The Police Lend a Hand—Reluctantly


             Archer stops by the sheriff’s substation; the deputy handling the Galton case is a tough sell, but by using patience instead of the smart aleck patter of his younger days, Archer gets the police to check with state police headquarters in Sacramento. Archer is able to piece some things together. (I have rearranged the order of presentation slightly in the interests of trying to keep this moving.)

  • The “Shoulders” Mrs. Culligan mentioned is Shoulders Nelson, a member of Red Horse mob. He is implicated in several gang killings and had a repuation for violence; the Culligans were right to fear him.
  • Shoulders was sentenced to a long term in San Quentin but escaped in December 1936 and was never recaptured.
  • Shoulders and Culligan were both attracted to the same prostitute at the Red Horse. Shoulders once beat Culligan badly over the girl. Before Shoulders went to prison, he was living with her.



              Desiccated Bones and Lawyers (Place the Modifiers as You Please)


Sable shows up, looking troubled and exhausted.  He briefly explains that he had to put his young wife into a nursing home; she has taken Cuilligan’s death very hard.

Archer fills in Sable on what he has learned from the former Mrs. Culligan. They examine the bones.  The medical evidence is circumstantial.

  • Although Dr. Howell was the family doctor, he didn’t set the break and wasn’t involved in the treatment.
  • The X-ray has been lost. All we have is the notes of the doctor who set the break, indicating a fracture two inches above the right humerous.
  • The bones show a fracture at that spot.


                  Cautious Optimism Edges towards Being Less Cautious


Neither Sable nor Archer are convinced, but they agree there is enough to justify talking to the boy further.  He is nearby, playing one of his regular chess games with Dr. Dineen, the doctor who delivered him and who is already a firm believer in the boy’s strong moral character.  Archer is suspicious that the boy is working so hard to ingratiate himself with a potential witness.

Archer, Sable and the doctor have a private conversation that does little to quiet Archer’s suspicions.

  • Dineen tells them that the boy has obtained a copy of the marriage license of John Brown and Theodora Gavin, dated about two months before his birth.
  • Archer reminds the doctor that the boy tracked him down through the birth certificate, a readily available public record. The doctor is not only unimpressed but is insulted that that boy’s integrity is being questioned.  Either Dr. Dineen has a keen sense of human nature or the boy has played him like a violin.


                 A Lawyer, A Private Eye and a Young Man Walk Into a Room


             It’s time for the family lawyer to interrogate the boy.  And like everything else, it’s not conclusive.

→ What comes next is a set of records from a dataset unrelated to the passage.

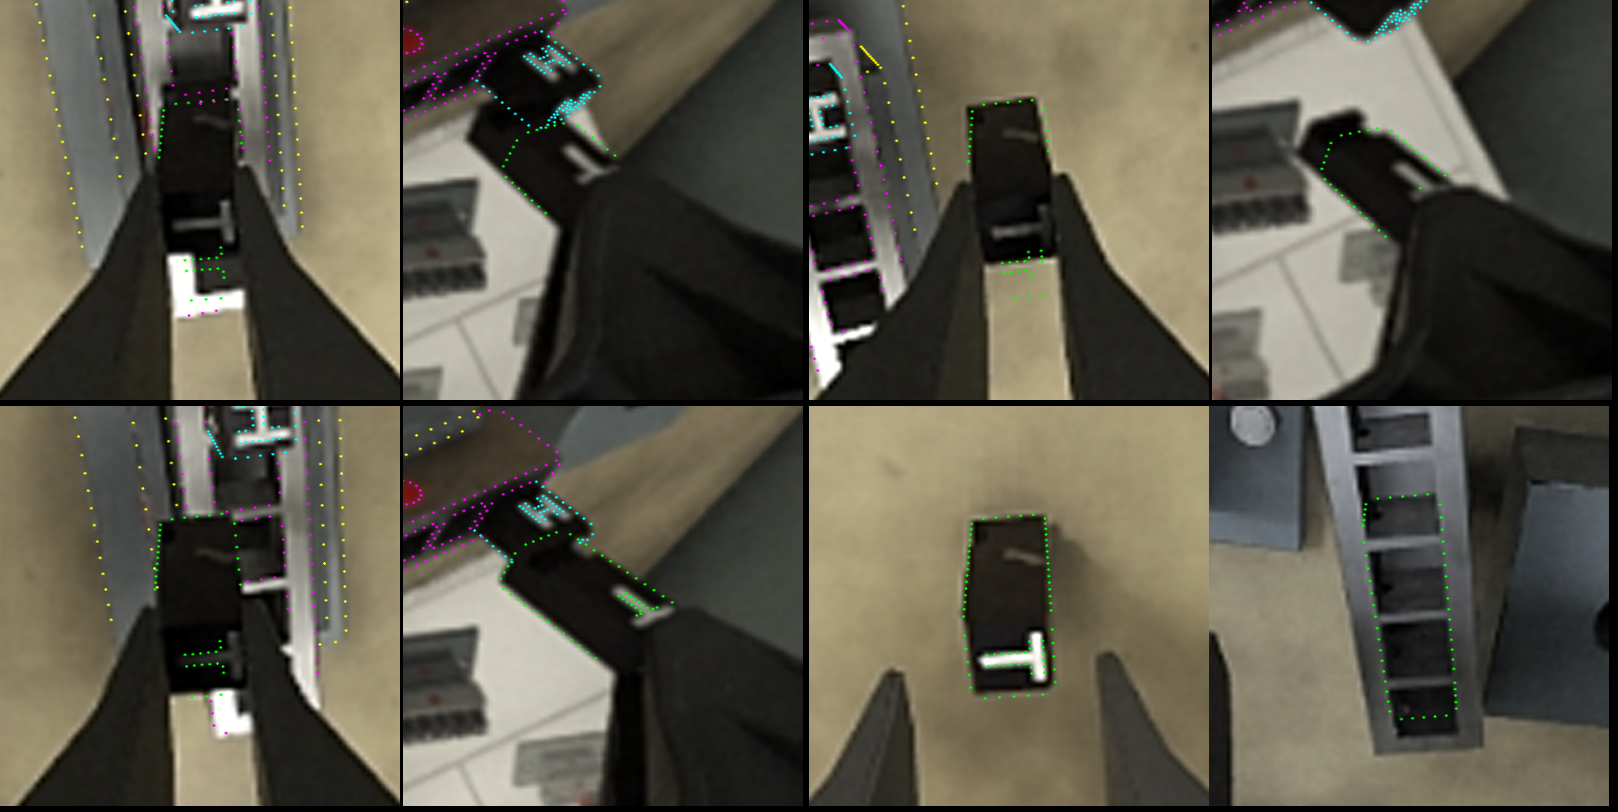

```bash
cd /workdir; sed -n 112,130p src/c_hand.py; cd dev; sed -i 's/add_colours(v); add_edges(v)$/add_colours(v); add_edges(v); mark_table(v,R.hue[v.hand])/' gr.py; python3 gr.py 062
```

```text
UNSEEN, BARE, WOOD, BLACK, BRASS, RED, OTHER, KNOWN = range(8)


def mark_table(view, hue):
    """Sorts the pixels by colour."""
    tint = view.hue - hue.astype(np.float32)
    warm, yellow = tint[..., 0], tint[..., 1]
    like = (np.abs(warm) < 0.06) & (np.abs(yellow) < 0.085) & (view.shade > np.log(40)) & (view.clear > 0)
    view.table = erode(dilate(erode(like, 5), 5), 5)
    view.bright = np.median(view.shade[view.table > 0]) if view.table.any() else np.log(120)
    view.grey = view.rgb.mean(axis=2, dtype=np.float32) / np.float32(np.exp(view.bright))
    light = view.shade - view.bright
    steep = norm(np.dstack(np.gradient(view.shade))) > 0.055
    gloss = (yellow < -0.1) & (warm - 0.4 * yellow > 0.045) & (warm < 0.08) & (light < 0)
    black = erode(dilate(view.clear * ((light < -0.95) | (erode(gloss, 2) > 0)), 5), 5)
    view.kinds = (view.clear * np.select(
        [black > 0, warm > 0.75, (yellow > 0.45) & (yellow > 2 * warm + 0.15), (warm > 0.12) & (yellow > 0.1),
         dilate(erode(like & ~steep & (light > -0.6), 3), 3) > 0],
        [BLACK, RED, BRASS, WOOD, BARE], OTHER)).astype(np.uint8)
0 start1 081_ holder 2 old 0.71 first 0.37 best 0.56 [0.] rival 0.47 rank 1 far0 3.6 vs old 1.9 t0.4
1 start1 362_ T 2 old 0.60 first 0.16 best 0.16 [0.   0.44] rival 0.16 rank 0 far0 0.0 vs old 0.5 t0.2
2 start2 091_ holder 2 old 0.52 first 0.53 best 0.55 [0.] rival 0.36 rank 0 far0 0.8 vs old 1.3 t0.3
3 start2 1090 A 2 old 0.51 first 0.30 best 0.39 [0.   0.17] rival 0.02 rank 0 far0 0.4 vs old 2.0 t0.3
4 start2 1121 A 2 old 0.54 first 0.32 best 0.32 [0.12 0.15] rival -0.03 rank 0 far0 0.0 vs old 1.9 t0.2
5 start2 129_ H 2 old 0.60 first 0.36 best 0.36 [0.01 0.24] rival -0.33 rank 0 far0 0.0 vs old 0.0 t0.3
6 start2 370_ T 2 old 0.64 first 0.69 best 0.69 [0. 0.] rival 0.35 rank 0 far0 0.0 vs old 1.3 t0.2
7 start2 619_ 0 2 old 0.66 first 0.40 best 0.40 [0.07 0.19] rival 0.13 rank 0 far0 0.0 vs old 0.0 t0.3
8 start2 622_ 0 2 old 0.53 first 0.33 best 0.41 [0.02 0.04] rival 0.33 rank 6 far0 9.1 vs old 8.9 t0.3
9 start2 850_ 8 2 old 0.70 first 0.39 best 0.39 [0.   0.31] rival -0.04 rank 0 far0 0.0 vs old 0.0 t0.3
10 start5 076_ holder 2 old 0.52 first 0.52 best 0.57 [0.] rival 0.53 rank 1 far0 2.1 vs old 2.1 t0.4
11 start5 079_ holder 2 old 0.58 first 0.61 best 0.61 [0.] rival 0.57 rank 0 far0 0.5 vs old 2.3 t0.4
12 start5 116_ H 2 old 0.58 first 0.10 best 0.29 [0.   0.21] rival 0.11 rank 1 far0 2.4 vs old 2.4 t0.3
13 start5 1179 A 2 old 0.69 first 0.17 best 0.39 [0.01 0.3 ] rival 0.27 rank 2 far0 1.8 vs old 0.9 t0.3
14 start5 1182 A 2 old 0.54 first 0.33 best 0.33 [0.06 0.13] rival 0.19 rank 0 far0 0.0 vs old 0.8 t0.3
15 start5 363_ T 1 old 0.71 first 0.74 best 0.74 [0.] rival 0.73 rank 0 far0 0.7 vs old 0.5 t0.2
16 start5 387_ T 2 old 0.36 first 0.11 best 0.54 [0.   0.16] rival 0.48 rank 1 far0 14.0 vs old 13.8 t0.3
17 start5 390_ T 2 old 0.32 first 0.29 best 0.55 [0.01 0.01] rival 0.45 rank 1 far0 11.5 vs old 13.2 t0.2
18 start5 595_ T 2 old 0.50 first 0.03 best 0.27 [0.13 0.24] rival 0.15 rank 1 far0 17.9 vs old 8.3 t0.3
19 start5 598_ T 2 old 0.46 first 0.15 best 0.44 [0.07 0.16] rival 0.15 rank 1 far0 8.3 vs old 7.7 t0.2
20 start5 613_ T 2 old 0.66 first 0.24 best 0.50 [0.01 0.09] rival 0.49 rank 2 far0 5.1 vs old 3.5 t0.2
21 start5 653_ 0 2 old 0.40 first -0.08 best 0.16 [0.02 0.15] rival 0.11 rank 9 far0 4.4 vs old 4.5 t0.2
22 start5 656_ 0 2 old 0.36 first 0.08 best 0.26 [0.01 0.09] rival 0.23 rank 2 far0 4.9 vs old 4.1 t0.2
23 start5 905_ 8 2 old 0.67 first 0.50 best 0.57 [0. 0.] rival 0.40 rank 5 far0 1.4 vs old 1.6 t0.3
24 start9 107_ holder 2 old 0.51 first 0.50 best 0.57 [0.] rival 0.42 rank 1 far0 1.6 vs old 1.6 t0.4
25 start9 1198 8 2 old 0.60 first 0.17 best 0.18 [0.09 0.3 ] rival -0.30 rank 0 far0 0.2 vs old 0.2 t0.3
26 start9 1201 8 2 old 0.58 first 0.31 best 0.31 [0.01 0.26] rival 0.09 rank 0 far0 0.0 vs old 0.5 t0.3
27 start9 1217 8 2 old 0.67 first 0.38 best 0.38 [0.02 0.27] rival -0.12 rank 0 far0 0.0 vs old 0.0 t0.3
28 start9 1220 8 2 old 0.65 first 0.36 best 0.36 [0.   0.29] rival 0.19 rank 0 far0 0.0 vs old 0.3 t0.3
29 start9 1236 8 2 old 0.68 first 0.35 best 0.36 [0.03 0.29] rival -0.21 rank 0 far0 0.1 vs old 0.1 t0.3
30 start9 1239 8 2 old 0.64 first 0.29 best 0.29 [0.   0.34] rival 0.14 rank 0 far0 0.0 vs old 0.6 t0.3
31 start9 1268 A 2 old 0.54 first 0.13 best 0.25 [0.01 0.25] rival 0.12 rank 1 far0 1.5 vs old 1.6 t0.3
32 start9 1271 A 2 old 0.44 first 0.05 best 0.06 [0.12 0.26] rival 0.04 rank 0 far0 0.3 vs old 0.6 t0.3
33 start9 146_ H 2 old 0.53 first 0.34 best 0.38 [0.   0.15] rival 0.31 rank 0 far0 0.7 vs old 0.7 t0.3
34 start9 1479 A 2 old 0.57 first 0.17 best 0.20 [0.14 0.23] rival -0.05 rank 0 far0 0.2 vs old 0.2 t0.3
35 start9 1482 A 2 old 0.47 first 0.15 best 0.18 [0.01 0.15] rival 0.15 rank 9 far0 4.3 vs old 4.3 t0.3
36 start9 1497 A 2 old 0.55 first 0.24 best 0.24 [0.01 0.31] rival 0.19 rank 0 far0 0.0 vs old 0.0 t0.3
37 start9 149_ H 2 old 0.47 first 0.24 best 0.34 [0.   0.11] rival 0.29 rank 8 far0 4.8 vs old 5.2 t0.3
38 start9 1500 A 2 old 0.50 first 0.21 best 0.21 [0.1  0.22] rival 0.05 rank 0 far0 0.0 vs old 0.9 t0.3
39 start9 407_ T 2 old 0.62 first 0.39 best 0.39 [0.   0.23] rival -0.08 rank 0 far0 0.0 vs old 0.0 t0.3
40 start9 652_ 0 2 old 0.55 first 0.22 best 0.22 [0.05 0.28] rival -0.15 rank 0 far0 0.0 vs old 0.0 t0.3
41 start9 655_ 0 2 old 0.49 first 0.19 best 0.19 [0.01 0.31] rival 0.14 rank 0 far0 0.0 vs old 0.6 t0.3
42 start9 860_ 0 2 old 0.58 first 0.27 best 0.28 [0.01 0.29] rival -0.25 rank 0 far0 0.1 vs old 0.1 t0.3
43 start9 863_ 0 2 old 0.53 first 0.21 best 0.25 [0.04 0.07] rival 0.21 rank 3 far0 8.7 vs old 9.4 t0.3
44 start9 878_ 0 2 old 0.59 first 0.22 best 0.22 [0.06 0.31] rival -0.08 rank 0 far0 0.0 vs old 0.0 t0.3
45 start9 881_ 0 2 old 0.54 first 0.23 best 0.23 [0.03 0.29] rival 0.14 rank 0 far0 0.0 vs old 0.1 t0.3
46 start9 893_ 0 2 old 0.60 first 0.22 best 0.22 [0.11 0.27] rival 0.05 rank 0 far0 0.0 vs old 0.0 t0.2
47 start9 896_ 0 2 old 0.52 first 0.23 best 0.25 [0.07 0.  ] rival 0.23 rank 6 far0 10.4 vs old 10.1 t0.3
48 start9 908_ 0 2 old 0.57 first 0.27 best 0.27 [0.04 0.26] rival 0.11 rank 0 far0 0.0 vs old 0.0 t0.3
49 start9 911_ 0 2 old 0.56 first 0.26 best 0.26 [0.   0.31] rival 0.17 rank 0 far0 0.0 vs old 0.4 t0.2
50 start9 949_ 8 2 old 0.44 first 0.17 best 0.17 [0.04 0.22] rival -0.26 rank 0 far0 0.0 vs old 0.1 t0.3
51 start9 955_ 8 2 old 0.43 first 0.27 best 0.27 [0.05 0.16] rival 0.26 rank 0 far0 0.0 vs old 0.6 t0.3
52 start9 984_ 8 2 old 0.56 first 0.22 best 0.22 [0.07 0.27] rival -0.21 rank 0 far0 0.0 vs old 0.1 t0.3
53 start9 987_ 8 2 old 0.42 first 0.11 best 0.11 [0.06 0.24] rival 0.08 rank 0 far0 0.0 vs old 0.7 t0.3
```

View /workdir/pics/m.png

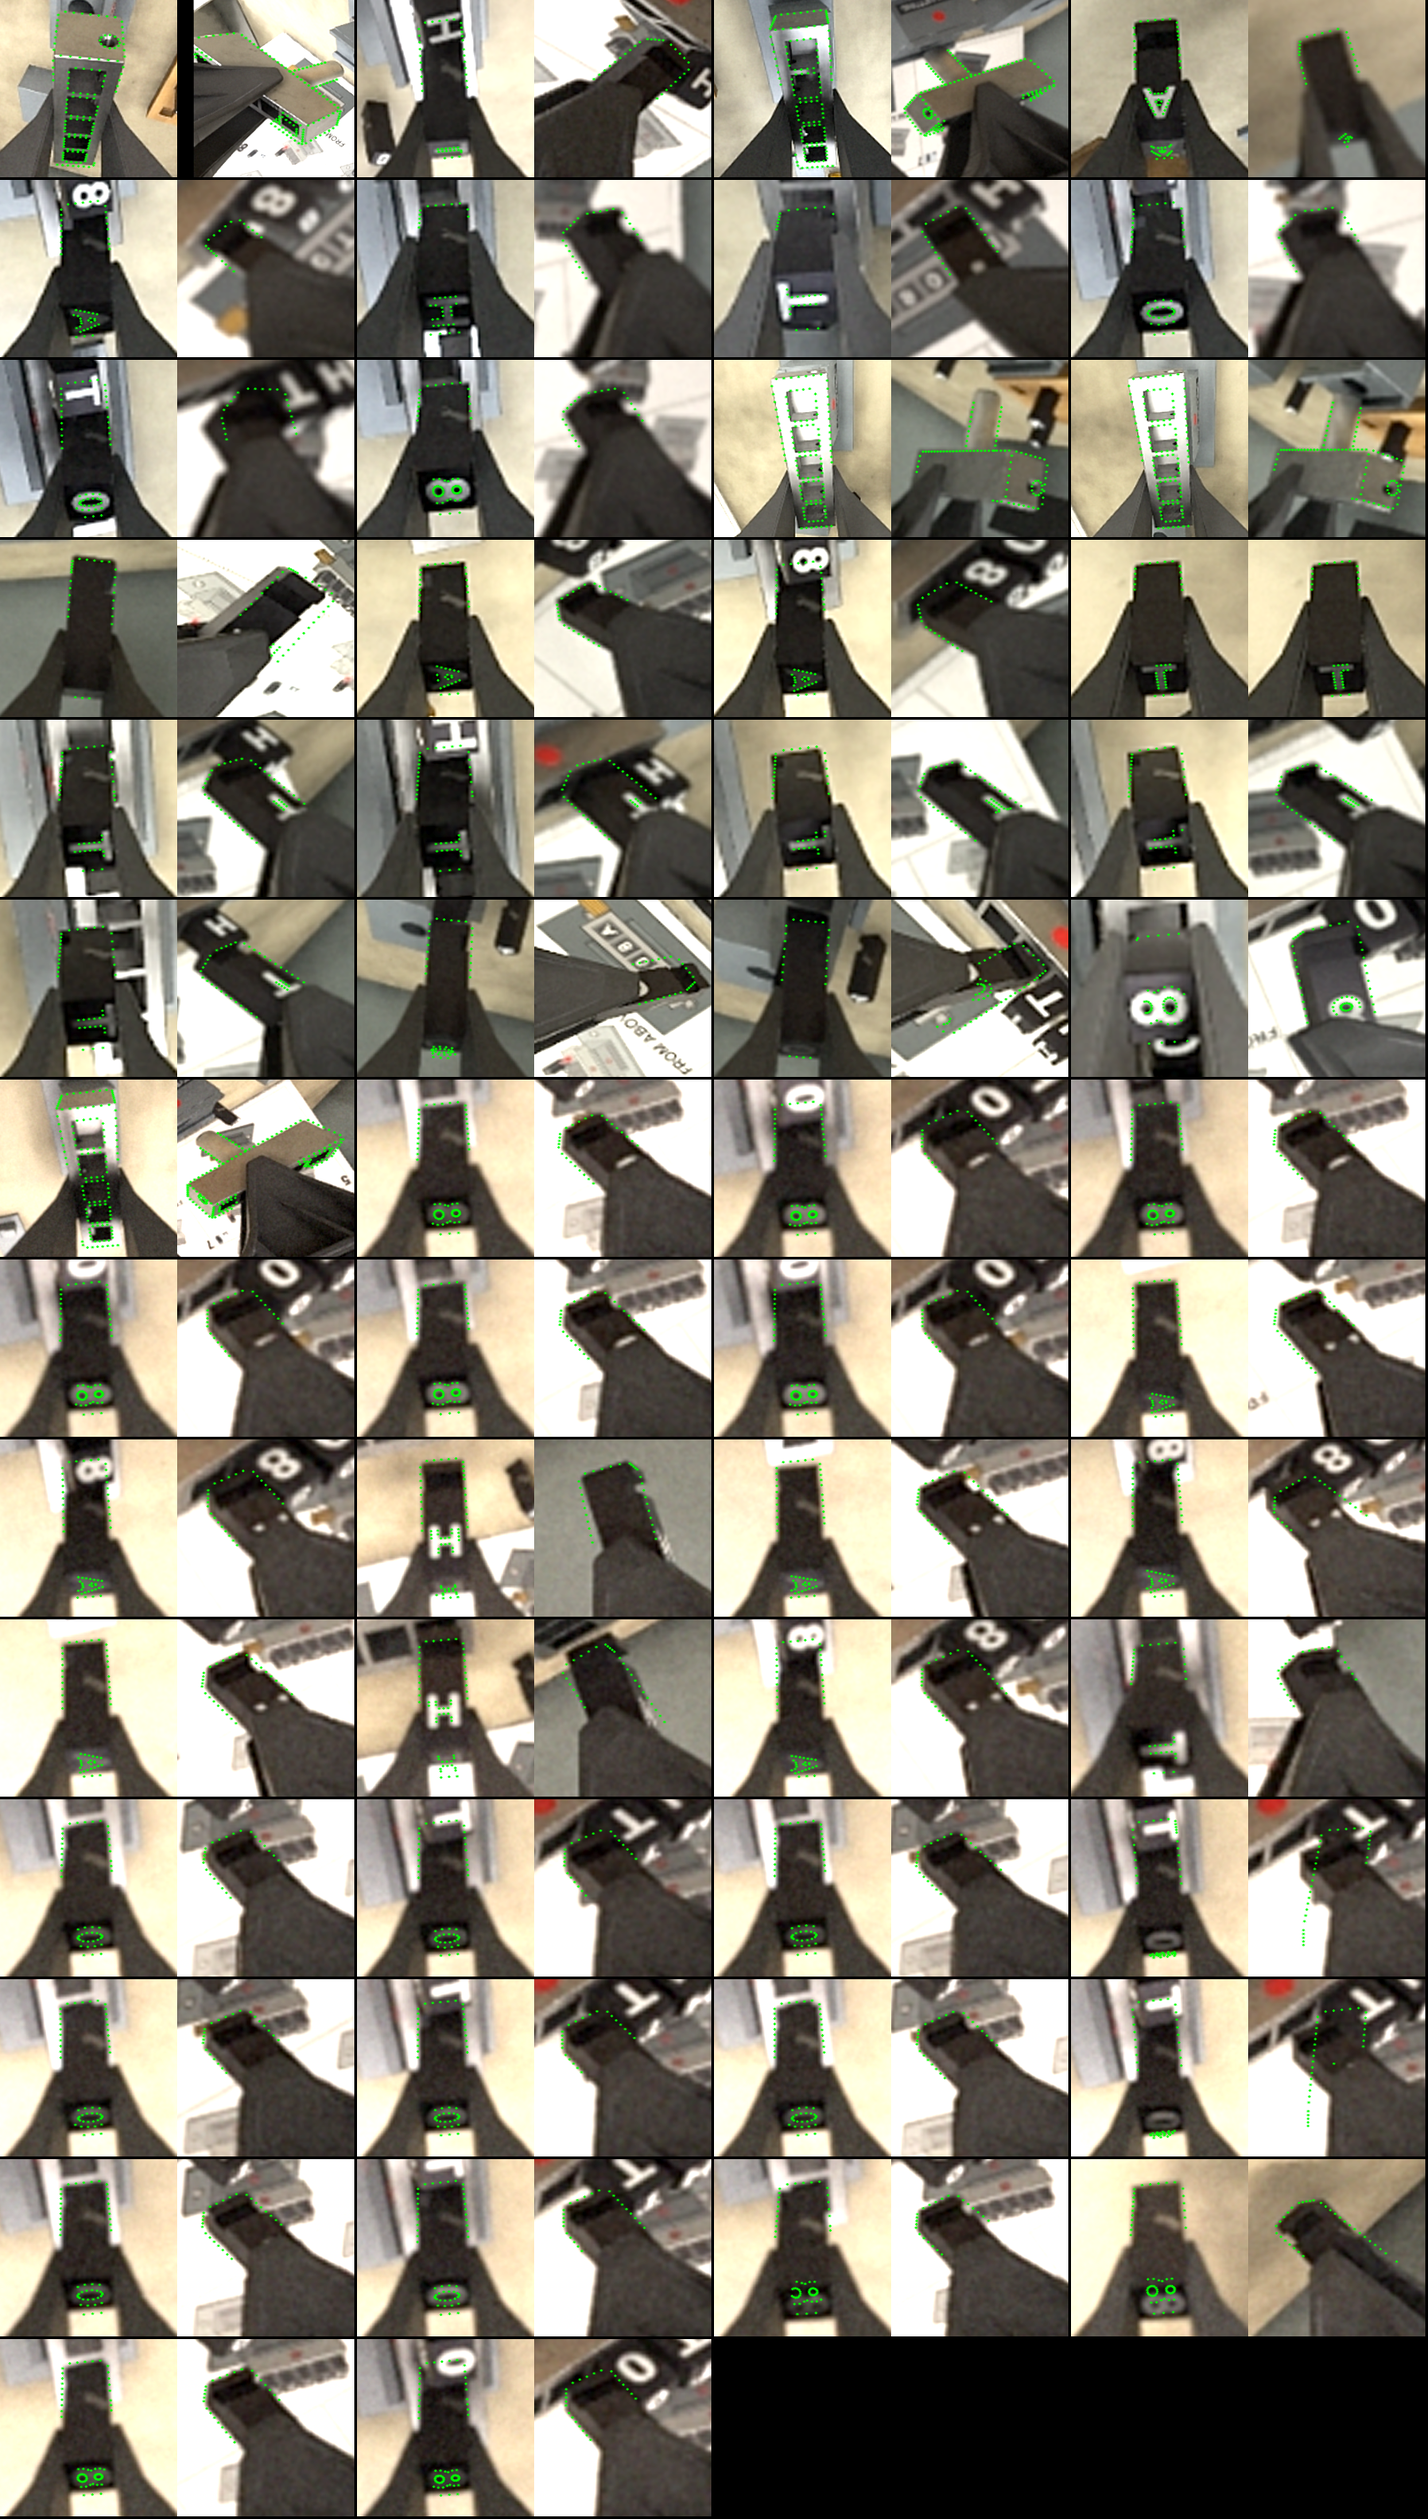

  • The boy obtained the birth certificate in March, when he was at Ann Arbor.
  • He had lived in that town for five years, some of it attending high school and then attending the University of Michigan.
  • There are no records because he used the name “John Lindsay.” He was afraid of being sent back to the Ohio orphanage as a runaway.
  • “Lindsay” was the last name of the teacher who took a great personal interest in him and with whom he lived.
  • Lindsay is now dead.
  • He gives them the name of the orphanage, Crystal Springs, near Cleveland. For all the good that will turn out to be.
  • He claims to remember his mother telling him when she left him at the orphanage that he was born in California, which caused him to write to California for a birth certificate. That gave him not only the locale but the name of the attending physician.
  • He says he knew his date of birth, December 2, because he always got a small birthday present at the orphanage that day. He assumes his mother provided the date.


After some reflection, Sable decides that there is enough evidence that he should at least present the boy to his client and let her decide for herself. Archer has his doubts but doesn’t object.


                                     There’s Just This Little Loose End


No, it’s not who killed the chauffer at the Lido Pier—that’s in the movie version of The Big Sleep. It’s the death of Culligan, and its possible link with Anthony Galton.

While Sable takes the boy to meet Mrs. Galton, Archer goes back to the hotel where he’d bribed the desk clerk to keep an eye on the movements of Mr. and Mrs. Lemberg.  The clerk tells him that they checked out after making a long distance call to a car dealer nicknamed Generous Joe in Reno.  Apparently Roy Lemberg had worked for him before moving to California.

Archer takes a plane to Reno and meets Generous Joe.  Who is not so generous after all.  And his real name is Culotti.  He leads Archer into an ambush where Archer is severely beaten.  The tip from the desk clerk was a trap.

In the course of a round of beatings, Archer sees Tommy Lemberg, the driver of the Jaguar fleeing the Sable residence who stole Archer’s car.  Tommy takes Archer to meet Otto Schwartz.

When Archer asks why Schwartz had Culligan killed, Tommy breaks in to insist that he didn’t kill him, that Culligan was alive when Tommy left.

For reasons that have more to do with the fact that Archer is the protagonist in a series rather than logic, Schwartz contents himself with having Archer beaten further instead of dumping him into Lake Tahoe.